Na3V2O2(PO4)2F nanoparticles sandwiched in Ti3C2 MXene nanosheets for sodium-ion batteries

• Published in: Sustainable Materials and Technologies Vol. 41; p. e01052
• Main Authors: Yu, Jing, Feng, Yuanfeng, Bashir, Tariq, Ni, Jiangfeng, Gao, Lijun
• Format: Journal Article
• Language: English
• Published: Elsevier B.V 01.09.2024
• Subjects: Capacity; Cathode material; MXene; Sodium vanadium oxyfluorophosphate; Sodium-ion battery; Cathode material; Sodium vanadium oxyfluorophosphate; Sodium-ion battery; Capacity; MXene
• ISSN: 2214-9937
• DOI: 10.1016/j.susmat.2024.e01052

Sodium-ion batteries are considered to be an advantageous alternative to lithium batteries because of the scarcity and expensive cost of lithium.
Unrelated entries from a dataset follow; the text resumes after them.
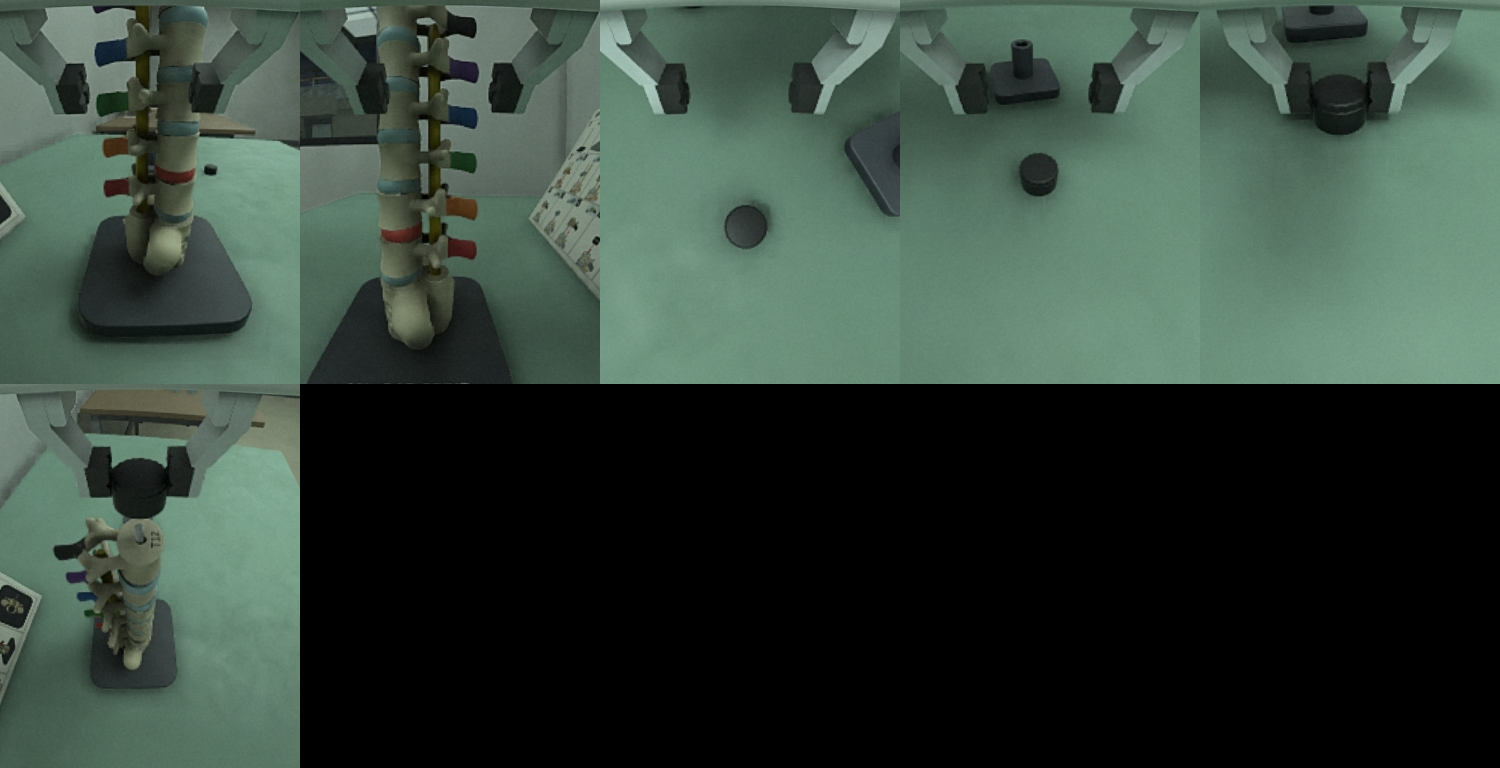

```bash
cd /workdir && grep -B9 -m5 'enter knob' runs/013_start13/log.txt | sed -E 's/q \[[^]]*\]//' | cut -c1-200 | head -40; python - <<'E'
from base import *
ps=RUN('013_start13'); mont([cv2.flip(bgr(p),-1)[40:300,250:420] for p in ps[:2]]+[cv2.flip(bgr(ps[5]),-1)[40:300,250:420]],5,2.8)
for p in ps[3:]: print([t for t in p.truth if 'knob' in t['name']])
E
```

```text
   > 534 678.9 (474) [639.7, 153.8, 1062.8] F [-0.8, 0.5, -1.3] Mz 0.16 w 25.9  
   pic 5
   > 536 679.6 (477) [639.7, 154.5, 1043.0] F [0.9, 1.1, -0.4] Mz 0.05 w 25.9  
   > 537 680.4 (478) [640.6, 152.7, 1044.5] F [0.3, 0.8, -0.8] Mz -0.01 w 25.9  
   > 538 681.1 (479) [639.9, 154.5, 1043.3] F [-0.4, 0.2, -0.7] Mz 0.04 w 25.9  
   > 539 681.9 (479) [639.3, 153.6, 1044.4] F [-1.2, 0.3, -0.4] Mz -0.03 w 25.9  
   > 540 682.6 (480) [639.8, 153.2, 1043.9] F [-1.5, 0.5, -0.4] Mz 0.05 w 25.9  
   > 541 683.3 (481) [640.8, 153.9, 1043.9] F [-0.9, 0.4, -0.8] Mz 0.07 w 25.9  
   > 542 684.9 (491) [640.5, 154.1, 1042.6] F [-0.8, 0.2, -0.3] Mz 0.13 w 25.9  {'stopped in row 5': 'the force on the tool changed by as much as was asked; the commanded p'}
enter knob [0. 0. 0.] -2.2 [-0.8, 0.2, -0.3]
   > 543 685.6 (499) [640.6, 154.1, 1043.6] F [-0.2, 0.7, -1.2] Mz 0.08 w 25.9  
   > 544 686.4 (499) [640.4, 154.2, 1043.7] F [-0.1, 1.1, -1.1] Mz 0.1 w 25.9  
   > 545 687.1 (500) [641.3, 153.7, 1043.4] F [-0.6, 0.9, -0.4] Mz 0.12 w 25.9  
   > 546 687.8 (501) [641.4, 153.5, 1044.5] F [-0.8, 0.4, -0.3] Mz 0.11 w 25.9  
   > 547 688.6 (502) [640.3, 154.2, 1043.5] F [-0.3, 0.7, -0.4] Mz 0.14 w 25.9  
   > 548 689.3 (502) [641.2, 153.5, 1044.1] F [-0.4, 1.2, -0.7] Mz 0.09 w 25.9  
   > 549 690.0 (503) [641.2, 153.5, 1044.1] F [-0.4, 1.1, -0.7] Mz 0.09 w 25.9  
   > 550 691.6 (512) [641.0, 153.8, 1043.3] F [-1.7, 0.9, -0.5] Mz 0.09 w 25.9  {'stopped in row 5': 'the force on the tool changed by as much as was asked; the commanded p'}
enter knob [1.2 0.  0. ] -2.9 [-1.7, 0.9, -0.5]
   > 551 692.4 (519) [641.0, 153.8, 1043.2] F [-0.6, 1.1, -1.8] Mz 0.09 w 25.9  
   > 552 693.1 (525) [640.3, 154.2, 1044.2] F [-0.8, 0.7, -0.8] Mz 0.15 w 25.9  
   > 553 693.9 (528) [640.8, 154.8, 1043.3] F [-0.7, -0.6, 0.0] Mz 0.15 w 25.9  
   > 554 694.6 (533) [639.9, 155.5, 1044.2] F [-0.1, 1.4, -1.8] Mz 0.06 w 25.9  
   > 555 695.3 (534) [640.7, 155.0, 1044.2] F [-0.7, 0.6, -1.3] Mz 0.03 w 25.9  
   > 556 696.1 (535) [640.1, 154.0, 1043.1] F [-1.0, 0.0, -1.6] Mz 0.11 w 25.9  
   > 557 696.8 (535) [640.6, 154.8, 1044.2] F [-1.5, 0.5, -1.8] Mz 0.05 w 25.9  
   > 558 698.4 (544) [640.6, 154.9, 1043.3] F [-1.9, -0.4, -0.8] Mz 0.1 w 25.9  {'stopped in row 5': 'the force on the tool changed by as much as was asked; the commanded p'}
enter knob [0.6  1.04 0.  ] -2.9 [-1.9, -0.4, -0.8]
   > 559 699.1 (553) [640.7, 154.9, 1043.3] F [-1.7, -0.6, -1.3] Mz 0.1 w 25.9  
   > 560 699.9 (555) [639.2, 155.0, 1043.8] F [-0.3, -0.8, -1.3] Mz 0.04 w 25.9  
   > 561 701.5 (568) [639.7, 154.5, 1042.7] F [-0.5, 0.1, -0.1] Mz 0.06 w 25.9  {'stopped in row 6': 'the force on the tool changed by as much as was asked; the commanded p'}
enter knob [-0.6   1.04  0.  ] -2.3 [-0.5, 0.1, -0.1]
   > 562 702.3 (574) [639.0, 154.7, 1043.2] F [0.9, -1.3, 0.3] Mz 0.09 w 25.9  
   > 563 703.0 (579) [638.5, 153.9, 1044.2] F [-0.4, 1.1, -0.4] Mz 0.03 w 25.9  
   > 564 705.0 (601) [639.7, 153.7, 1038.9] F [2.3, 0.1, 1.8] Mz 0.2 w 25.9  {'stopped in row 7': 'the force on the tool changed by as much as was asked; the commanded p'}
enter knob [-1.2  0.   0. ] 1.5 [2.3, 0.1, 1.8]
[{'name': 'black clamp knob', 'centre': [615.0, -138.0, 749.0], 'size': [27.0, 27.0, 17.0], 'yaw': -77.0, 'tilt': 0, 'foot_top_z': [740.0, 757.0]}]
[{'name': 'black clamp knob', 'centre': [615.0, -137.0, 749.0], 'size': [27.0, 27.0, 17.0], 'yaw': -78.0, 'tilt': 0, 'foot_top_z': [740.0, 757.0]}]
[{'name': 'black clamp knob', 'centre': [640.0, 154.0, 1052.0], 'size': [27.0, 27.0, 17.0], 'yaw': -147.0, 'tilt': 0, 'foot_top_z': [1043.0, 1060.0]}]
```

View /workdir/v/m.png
To address the limitations of limited capacity and poor rate in sodium-ion batteries, it is necessary to explore advanced cathode materials to develop high-performance sodium batteries. Na3V2O2(PO4)2F is a promising sodium cathode material, but its performance has been often restricted by poor conductivity. In this work, we report on the design and synthesis of a porous composite in which Na3V2O2(PO4)2F nanoparticles are sandwiched between Ti3C2 MXene nanosheets. In this structure, the porous MXene nanosheets facilitate the infiltration of the electrolyte, allowing more paths for sodium ion conduction. At the same time, due to the good conductivity of MXene, the conductivity of Na3V2O2(PO4)2F could be effectively improved. As a result, the composite exhibits outstanding performance when used as a sodium cathode, delivering a high capacity of 128 mAh g−1 and excellent rate ability of 103 mAh g−1 at 5C (1C = 130 mA g−1), as well as robust stability up to 2500 cycles.